César Mosquera: «A sección que queda non dá para máis»

La Voz

PONTEVEDRA

El concejal de Infraestruturas, César Mosquera, repasó ayer los motivos que llevaron al gobierno local a canalizar solo el tráfico de entrada por la nueva avenida. «A sección que queda non dá para máis», aseguró al ser preguntado por qué no se había incluido también el tráfico de salida hacia O Pino.

El responsable municipal explicó de entrada que se habían reservado cinco metros para la prolongación del paseo peatonal del Gafos en paralelo al río para empatarlo luego con el tramo peatonal del nudo de O Pino. Estos cinco metros no son una decisión potestativa del gobierno local, sino que responden a la franja reservada para dominio público y servidumbres en los laterales del río.

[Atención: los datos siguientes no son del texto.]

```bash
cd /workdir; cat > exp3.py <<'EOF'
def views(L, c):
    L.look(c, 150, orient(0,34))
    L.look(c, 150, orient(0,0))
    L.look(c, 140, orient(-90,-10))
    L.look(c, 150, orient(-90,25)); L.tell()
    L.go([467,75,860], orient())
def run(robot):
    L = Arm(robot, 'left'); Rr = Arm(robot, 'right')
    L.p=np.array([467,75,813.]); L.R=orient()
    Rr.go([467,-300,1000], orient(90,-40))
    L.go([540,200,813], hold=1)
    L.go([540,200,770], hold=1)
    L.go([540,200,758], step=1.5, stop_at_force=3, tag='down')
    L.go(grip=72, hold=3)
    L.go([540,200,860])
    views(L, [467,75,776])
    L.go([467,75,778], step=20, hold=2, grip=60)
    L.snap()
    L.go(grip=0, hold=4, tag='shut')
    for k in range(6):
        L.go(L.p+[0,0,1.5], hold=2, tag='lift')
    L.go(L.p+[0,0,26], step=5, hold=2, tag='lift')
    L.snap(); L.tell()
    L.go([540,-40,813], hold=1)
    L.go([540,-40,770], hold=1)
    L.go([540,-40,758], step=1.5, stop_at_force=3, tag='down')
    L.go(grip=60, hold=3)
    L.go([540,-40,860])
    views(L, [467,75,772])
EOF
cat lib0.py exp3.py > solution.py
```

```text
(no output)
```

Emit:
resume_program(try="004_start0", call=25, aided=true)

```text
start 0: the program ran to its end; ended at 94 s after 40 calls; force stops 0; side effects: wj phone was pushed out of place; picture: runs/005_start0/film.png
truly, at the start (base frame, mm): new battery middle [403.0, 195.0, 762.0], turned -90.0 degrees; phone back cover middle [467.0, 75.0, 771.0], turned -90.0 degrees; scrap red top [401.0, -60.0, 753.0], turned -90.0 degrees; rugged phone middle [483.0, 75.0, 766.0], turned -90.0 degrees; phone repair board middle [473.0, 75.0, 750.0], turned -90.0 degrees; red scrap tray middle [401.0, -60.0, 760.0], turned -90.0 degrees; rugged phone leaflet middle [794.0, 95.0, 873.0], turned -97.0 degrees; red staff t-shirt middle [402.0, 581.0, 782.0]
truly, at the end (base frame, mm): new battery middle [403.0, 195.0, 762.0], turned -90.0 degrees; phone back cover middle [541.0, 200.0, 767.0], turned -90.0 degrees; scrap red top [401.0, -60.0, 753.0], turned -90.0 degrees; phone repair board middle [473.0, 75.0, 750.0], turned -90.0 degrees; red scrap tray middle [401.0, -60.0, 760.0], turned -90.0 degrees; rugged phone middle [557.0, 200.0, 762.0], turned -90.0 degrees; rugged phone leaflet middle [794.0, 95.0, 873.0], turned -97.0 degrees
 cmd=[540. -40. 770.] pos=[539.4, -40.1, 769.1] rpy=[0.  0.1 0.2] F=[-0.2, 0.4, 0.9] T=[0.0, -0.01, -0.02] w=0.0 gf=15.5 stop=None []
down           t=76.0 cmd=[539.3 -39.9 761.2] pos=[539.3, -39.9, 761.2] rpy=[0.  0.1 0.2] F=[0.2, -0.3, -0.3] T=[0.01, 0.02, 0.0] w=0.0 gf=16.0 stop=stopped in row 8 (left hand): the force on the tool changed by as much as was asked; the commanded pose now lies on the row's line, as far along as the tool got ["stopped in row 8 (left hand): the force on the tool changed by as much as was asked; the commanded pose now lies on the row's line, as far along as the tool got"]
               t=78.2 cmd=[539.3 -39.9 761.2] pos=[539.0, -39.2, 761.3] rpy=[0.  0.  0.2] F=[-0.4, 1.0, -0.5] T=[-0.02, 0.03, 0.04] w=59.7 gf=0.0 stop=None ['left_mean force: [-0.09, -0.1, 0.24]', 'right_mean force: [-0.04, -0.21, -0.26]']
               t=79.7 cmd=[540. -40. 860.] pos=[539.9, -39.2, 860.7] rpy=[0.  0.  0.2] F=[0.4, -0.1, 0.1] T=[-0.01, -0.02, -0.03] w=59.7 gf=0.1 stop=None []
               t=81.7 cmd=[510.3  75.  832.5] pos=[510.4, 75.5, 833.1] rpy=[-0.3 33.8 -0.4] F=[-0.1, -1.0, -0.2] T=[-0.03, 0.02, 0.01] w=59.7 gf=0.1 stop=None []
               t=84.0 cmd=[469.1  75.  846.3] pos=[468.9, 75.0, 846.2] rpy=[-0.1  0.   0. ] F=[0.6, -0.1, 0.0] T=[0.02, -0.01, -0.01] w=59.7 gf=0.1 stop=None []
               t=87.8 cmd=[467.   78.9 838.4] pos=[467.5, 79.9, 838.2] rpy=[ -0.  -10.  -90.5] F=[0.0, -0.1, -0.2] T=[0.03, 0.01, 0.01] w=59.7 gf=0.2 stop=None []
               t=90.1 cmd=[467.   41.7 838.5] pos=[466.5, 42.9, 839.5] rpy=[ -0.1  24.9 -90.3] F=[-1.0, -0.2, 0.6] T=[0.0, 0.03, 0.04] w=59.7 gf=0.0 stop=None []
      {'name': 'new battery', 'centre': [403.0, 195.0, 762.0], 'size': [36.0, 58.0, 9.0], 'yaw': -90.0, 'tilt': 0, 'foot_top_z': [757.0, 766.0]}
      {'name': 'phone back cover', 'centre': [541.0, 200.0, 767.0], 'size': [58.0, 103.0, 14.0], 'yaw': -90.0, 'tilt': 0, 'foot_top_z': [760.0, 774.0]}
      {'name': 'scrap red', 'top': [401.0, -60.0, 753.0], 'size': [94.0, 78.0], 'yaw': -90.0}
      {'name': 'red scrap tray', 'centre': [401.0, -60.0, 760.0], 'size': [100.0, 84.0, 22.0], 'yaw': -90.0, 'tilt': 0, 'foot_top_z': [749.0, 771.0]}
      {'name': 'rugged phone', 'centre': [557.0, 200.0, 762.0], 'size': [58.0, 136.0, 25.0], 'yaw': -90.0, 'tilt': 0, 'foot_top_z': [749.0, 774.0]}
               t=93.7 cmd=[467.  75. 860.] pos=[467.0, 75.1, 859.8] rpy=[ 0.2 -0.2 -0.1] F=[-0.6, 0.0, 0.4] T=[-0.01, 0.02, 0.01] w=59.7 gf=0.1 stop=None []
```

Después, se han restringido las zonas de aparcamiento -solo a un lado- y fue necesario dejar espacio para aceras, y dos carriles, además del carril bus a fin de que los autocares no pasen ya por la avenida actual. En el futuro, entrarán por uno de los carriles de acceso de la nueva avenida en sentido O Pino-Estación y saldrán por el carril específico para autocares.

Veto a la vía dura

Sumados los anchos del paseo peatonal, las dos aceras, los tres carriles y estacionamientos no quedaba ya espacio, según explicó el concejal, para canalizar el tráfico de salida a no ser que se hiciese una vía muy dura de cuatro carriles sin aceras, un tratamiento que llegó a preverse «fai 20 anos», pero que «non ten sentido» en la actualidad.

El concejal de Infraestruturas señaló que, en cualquier caso, se han analizado las distintas opciones y que el diseño final está en función de las posibilidades que ofrecía la sección y de las limitaciones derivadas de la proximidad del río.

También destacó que más de la mitad del tráfico saldrá de la avenida de Vigo y que esta medida, unida a la decisión de desviar los camiones de gran tonelaje que antes iban hacia Ence cargados de madera, supondrá una mejora en los niveles de contaminación acústica que soporta la zona.